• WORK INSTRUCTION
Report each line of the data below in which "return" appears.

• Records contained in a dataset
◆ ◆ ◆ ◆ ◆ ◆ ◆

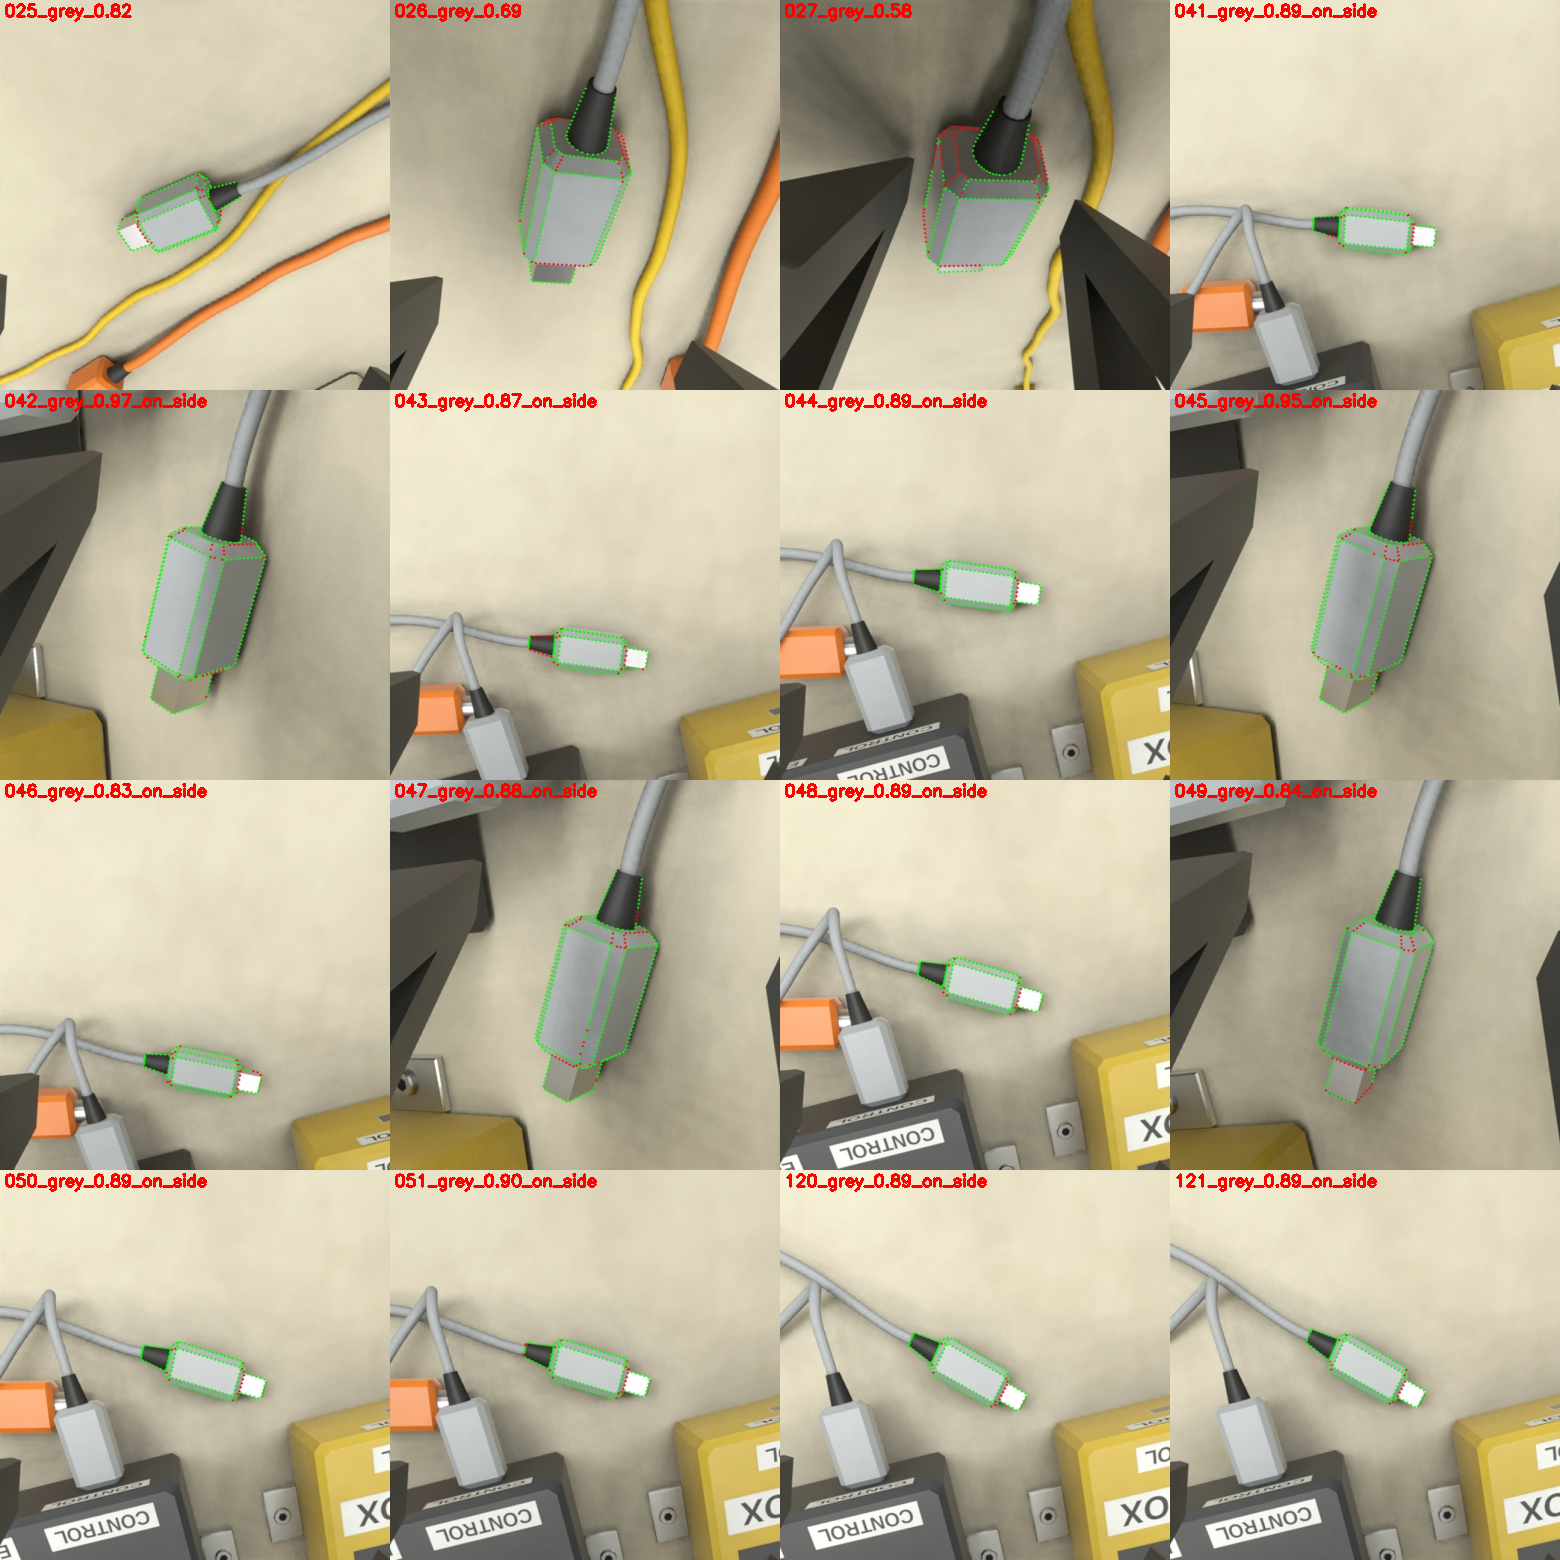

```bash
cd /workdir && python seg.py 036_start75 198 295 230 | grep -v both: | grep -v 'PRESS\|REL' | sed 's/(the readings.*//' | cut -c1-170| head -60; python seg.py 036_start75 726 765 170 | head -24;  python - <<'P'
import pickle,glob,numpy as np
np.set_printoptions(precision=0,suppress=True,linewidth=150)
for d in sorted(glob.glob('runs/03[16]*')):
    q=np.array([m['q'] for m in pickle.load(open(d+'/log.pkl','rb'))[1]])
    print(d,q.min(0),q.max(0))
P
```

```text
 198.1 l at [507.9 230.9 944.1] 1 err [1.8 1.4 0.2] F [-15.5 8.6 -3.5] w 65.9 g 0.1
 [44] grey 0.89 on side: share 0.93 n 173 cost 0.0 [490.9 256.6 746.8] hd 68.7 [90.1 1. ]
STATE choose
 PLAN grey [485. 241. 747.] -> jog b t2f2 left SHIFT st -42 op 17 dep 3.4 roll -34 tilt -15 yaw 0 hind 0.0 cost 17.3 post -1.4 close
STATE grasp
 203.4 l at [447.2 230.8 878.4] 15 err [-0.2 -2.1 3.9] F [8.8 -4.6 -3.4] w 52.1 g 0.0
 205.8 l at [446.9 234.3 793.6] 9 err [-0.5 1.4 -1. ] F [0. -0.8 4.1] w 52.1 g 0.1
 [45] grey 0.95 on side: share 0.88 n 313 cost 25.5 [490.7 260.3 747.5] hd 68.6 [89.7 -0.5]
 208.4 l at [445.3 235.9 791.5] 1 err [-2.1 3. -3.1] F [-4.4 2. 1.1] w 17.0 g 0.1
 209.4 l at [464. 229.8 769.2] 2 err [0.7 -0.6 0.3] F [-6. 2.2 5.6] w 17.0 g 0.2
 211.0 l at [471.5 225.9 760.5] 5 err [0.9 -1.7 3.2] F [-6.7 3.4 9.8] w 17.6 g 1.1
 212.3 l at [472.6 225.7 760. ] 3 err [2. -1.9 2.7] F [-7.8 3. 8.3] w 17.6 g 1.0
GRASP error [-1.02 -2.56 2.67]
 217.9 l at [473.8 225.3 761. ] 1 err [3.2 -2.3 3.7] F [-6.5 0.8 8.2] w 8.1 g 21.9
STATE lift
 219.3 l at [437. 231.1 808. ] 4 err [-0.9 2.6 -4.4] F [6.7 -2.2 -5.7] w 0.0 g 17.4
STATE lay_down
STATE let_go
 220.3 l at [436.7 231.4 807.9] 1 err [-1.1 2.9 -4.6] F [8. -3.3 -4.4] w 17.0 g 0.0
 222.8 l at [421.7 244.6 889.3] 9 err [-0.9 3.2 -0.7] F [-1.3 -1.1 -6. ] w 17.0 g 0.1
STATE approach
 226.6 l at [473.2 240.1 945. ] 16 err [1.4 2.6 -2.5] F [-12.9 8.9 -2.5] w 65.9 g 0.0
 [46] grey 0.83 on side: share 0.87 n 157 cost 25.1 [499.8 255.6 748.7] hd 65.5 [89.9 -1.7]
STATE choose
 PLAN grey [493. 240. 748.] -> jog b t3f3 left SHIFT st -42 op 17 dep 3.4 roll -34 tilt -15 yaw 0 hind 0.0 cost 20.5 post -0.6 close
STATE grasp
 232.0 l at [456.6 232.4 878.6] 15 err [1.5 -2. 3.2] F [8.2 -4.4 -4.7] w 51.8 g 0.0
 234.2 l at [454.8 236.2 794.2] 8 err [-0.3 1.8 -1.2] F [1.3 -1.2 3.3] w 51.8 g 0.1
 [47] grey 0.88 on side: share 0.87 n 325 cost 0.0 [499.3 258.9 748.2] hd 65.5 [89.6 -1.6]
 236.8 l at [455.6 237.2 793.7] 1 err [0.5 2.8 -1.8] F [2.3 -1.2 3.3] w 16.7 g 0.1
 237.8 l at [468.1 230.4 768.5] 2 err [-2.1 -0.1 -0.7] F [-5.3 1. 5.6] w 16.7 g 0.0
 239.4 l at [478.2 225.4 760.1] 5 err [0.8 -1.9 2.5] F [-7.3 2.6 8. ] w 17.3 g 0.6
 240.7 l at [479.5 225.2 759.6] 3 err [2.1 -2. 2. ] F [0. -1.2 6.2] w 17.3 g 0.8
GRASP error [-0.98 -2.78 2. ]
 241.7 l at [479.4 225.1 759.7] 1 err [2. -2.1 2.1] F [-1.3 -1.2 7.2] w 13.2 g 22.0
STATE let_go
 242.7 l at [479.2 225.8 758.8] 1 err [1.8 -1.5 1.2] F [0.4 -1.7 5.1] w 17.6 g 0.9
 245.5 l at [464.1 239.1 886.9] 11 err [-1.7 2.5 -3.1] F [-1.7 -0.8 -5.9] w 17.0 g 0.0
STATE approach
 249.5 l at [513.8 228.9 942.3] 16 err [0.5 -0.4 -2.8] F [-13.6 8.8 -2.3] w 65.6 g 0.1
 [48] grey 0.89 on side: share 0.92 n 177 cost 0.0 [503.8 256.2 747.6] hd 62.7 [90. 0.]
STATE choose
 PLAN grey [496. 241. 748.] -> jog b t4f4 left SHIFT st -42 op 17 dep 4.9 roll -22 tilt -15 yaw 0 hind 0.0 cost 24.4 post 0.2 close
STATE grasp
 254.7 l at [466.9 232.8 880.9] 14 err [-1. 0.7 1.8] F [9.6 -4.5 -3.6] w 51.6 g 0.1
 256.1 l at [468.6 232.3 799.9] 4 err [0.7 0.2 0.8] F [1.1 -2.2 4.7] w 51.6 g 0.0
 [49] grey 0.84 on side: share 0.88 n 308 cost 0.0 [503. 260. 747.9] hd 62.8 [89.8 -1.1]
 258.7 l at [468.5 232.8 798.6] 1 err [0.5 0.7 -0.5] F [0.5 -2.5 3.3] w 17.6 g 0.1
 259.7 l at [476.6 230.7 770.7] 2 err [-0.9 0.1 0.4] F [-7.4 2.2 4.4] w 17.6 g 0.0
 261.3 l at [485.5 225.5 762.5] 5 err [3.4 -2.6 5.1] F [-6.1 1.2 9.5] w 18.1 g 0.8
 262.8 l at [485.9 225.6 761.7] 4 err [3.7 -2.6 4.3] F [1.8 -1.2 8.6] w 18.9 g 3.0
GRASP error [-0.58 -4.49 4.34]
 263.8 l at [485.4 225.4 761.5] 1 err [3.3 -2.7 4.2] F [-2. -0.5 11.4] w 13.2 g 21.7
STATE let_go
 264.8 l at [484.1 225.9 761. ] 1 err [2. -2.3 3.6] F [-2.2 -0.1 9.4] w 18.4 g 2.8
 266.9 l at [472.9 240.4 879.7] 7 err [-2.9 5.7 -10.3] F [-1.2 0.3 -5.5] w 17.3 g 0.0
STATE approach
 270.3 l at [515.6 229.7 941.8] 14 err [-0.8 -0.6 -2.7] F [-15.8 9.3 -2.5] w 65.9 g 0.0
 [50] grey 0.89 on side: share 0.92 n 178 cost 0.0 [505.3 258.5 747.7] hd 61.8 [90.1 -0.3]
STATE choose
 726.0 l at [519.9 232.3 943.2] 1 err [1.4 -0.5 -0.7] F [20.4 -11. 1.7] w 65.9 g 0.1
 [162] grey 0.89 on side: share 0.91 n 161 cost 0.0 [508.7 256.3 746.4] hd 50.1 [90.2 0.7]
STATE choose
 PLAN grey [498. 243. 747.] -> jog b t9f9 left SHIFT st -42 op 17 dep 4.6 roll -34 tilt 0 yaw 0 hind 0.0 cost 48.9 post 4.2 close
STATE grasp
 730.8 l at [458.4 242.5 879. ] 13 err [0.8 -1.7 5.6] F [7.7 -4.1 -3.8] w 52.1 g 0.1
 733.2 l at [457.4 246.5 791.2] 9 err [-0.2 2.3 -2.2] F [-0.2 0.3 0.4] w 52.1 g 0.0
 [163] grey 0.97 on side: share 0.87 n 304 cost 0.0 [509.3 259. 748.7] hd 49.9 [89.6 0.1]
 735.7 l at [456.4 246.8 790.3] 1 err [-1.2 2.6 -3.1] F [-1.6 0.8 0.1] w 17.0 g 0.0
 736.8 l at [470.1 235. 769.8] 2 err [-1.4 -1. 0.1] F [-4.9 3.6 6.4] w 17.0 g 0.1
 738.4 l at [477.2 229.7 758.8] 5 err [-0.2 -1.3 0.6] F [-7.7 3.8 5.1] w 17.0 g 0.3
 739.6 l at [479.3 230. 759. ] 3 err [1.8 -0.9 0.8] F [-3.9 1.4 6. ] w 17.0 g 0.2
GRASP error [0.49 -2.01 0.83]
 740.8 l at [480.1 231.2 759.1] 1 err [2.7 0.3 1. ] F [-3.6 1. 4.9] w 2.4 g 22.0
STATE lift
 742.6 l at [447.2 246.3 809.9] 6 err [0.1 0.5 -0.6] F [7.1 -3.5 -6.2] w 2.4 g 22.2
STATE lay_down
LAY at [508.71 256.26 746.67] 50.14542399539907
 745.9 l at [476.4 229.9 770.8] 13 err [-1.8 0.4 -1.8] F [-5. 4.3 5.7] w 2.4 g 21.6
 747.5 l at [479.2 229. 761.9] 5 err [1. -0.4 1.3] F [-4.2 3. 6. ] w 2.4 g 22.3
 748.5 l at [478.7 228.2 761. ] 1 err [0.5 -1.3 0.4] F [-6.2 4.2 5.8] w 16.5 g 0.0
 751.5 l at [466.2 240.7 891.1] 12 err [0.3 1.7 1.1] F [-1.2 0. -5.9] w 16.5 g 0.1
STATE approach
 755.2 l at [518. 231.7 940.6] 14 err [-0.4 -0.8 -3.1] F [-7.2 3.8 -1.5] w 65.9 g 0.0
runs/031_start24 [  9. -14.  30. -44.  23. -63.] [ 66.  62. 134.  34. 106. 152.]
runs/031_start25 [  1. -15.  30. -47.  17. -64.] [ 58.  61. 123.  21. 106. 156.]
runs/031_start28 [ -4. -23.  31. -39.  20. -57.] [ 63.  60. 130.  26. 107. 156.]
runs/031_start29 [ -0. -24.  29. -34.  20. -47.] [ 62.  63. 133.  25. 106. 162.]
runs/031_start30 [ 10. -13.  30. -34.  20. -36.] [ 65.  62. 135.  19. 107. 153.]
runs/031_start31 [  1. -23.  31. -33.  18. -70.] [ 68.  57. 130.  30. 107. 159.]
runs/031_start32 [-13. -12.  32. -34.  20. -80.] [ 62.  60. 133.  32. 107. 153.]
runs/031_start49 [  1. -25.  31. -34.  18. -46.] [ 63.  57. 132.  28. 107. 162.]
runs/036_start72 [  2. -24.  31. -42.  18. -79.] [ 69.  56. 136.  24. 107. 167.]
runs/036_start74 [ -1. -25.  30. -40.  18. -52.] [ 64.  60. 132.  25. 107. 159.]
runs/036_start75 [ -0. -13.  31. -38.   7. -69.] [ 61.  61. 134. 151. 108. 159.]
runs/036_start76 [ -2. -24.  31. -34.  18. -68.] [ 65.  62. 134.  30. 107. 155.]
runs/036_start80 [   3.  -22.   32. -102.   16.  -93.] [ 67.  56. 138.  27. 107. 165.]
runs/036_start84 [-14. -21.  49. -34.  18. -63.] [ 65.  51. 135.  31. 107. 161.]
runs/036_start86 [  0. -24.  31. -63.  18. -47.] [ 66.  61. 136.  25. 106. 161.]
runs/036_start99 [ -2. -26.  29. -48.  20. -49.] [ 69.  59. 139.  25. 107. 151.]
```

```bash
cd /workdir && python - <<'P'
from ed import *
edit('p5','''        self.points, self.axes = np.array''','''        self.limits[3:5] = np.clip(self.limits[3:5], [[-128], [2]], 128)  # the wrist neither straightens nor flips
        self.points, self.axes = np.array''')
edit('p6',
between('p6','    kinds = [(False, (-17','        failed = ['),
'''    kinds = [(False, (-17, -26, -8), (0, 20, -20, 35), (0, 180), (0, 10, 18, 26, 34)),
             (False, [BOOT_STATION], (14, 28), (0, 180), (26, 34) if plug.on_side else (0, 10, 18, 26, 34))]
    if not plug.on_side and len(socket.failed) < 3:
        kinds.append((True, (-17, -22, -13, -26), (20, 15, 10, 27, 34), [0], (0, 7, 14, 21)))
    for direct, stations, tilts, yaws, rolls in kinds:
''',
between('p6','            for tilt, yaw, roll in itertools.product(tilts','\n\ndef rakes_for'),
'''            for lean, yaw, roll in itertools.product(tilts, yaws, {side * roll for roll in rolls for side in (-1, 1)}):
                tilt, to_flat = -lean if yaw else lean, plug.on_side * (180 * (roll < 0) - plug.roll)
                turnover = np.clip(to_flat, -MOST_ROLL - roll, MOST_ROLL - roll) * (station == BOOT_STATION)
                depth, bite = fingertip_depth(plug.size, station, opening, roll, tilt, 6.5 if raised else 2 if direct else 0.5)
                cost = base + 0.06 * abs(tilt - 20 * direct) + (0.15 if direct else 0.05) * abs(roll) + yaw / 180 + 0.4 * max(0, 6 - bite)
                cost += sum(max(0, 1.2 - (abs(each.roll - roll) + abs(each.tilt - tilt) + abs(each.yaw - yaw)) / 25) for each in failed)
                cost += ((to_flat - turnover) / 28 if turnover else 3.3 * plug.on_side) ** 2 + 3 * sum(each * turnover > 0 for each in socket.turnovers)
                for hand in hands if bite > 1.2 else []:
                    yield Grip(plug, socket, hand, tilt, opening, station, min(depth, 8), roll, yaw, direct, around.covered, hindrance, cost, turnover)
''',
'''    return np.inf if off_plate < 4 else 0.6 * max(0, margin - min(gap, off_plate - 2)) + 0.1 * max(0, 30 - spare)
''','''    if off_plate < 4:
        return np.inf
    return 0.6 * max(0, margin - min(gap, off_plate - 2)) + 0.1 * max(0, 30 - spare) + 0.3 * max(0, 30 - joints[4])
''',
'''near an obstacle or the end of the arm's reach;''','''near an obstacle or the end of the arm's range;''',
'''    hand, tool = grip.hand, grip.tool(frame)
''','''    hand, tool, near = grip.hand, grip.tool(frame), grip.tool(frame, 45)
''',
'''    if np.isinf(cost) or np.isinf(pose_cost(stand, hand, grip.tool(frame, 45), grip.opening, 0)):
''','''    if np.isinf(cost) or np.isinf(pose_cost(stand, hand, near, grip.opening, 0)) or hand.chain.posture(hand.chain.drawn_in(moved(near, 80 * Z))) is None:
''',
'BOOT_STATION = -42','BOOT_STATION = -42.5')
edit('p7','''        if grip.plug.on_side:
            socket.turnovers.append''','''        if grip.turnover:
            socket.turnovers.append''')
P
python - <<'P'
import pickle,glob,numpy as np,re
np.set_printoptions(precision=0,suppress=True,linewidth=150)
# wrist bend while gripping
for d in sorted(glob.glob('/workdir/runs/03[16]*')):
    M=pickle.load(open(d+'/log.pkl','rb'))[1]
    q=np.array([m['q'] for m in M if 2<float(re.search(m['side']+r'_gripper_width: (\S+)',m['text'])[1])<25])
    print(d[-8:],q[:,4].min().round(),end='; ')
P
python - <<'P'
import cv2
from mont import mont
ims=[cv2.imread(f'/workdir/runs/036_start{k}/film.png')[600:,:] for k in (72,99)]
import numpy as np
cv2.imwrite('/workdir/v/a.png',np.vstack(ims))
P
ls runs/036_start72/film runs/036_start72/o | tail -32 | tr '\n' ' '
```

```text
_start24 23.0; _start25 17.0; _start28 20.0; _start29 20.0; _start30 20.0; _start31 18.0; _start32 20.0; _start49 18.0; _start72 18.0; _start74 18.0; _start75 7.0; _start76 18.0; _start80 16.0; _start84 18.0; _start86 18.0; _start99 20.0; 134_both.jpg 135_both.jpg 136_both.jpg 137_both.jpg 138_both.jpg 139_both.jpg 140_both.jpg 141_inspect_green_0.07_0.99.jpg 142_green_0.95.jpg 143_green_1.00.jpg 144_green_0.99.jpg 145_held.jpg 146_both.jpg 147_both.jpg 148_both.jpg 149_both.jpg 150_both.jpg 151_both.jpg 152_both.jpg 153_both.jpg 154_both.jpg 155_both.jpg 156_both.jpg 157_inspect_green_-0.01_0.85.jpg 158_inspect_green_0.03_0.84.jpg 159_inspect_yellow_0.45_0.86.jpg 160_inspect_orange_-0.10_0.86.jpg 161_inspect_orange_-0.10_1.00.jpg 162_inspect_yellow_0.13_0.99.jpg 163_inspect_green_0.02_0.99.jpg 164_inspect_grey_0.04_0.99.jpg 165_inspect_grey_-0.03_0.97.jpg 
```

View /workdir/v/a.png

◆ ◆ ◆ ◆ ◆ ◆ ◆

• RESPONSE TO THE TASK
'''    return np.inf if off_plate < 4 else 0.6 * max(0, margin - min(gap, off_plate - 2)) + 0.1 * max(0, 30 - spare)
        return np.inf
    return 0.6 * max(0, margin - min(gap, off_plate - 2)) + 0.1 * max(0, 30 - spare) + 0.3 * max(0, 30 - joints[4])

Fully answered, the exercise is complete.